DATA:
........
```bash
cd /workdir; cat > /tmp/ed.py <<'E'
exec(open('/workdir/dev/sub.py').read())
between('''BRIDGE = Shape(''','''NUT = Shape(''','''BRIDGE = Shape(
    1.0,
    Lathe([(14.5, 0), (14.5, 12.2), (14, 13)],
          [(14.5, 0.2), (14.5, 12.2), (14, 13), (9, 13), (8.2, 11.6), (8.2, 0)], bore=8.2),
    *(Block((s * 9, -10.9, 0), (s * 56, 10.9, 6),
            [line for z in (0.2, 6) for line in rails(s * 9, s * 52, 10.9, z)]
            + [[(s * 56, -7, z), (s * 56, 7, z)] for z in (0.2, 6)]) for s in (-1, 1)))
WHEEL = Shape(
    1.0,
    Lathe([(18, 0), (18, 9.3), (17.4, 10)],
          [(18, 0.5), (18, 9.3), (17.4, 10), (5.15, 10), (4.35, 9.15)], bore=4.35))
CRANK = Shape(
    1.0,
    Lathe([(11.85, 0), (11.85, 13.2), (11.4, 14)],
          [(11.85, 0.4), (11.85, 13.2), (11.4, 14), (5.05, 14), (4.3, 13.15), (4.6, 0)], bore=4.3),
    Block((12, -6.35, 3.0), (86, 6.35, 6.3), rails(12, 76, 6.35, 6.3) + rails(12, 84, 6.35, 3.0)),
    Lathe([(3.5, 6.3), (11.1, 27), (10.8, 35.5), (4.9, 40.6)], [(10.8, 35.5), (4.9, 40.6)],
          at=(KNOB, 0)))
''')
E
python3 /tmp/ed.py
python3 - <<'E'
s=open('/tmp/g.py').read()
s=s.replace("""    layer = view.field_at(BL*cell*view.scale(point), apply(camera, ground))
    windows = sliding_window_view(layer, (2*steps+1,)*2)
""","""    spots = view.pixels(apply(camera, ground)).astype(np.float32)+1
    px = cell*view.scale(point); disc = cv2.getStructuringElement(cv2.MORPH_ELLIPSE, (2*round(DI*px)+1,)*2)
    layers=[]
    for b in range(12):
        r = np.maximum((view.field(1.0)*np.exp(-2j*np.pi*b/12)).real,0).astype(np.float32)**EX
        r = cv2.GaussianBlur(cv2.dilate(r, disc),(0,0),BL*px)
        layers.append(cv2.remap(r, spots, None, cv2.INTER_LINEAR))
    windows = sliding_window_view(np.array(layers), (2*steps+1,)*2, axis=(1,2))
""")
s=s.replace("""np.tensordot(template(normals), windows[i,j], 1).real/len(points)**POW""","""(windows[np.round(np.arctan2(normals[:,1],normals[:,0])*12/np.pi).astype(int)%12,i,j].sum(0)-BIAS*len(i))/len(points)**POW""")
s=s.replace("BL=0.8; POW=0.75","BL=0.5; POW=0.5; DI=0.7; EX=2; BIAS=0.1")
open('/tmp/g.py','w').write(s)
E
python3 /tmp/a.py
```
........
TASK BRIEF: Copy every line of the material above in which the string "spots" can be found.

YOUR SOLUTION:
""","""    spots = view.pixels(apply(camera, ground)).astype(np.float32)+1
        layers.append(cv2.remap(r, spots, None, cv2.INTER_LINEAR))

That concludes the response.